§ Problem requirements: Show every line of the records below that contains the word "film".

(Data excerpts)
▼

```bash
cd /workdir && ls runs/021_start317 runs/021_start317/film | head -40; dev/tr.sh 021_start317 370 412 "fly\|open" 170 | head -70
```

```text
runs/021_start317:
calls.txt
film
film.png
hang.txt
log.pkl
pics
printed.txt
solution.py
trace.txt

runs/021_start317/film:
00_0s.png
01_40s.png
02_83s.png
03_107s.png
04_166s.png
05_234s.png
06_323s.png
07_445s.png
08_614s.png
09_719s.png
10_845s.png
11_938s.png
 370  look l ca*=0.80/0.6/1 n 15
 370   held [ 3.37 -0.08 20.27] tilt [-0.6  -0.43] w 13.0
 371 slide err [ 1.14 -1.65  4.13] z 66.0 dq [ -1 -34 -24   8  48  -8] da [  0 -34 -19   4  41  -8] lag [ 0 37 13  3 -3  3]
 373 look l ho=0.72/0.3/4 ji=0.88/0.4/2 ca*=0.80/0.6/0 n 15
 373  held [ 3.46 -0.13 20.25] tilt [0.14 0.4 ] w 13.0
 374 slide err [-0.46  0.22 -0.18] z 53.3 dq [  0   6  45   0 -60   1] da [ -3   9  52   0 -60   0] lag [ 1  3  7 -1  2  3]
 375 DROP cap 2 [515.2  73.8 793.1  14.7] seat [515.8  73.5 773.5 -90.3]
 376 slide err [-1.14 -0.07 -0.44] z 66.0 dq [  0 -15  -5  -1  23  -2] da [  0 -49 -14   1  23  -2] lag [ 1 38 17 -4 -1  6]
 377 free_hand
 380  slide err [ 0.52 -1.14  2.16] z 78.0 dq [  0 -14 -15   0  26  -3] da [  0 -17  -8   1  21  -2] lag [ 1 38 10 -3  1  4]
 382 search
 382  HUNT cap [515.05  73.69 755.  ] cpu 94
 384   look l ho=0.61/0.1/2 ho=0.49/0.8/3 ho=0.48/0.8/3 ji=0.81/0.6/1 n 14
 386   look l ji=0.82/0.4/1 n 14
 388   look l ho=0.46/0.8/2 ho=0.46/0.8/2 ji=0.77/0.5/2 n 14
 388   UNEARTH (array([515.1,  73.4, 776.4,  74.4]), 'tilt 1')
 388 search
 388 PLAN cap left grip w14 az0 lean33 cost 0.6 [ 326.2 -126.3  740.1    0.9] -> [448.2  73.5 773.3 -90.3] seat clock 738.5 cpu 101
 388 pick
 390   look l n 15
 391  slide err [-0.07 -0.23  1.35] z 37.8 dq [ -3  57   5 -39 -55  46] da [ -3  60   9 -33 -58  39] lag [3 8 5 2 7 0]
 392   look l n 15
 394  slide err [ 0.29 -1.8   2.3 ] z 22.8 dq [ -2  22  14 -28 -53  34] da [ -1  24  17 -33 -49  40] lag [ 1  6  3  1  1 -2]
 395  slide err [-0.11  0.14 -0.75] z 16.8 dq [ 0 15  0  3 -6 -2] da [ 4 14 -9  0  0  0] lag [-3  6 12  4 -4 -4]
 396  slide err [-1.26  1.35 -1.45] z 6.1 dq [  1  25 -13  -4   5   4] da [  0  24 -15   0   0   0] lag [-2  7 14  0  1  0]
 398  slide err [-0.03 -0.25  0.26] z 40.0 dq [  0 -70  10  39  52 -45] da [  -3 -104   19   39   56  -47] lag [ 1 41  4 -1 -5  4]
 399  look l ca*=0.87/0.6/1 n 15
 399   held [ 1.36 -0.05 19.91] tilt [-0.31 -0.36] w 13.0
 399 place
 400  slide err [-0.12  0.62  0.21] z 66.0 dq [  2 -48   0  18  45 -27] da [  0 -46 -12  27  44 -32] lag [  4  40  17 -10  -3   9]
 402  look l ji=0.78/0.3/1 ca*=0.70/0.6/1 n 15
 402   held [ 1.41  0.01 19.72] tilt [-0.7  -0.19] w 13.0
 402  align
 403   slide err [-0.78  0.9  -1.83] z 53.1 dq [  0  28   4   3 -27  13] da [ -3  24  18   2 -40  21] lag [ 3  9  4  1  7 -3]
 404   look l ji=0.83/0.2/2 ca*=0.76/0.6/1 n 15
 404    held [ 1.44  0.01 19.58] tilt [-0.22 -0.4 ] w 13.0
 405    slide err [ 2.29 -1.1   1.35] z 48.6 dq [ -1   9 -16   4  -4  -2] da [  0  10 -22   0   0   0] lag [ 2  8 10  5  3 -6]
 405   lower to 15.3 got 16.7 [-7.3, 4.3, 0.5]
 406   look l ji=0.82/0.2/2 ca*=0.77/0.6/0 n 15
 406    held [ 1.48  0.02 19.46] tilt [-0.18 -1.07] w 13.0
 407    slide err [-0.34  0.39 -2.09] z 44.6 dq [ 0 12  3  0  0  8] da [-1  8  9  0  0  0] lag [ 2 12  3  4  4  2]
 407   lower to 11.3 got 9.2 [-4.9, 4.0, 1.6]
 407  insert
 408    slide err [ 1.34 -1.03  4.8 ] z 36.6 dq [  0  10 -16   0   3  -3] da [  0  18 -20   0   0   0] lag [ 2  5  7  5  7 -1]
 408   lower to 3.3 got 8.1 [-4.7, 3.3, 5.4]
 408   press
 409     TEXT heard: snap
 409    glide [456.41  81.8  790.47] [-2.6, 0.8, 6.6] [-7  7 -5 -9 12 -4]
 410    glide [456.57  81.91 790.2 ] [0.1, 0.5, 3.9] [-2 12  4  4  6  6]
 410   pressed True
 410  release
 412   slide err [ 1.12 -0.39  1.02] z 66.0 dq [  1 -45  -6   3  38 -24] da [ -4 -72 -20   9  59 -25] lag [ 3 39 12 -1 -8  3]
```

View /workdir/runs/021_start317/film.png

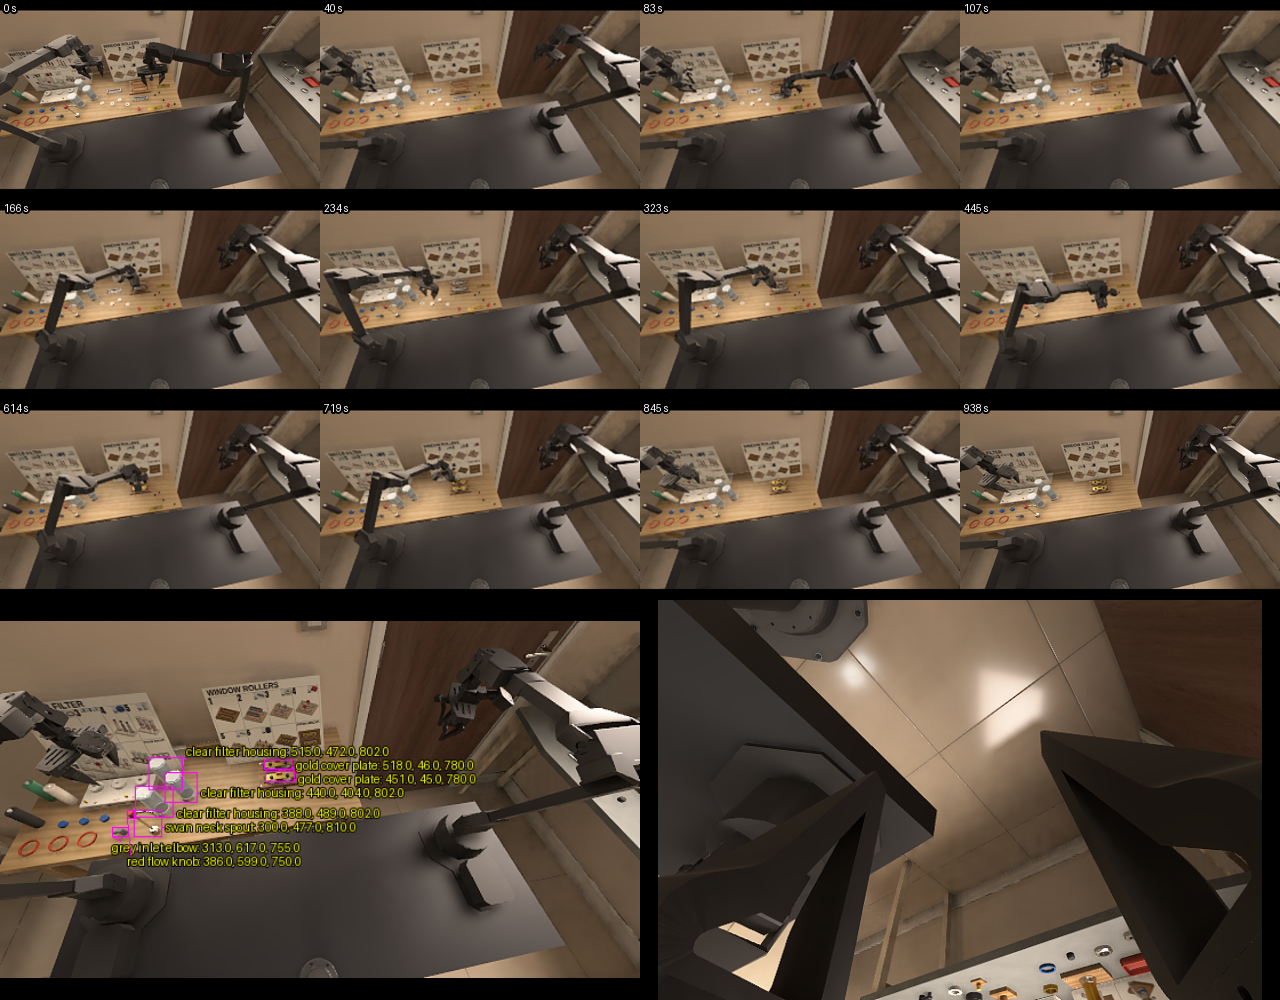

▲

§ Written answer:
cd /workdir && ls runs/021_start317 runs/021_start317/film | head -40; dev/tr.sh 021_start317 370 412 "fly\|open" 170 | head -70
film
film.png
runs/021_start317/film:
View /workdir/runs/021_start317/film.png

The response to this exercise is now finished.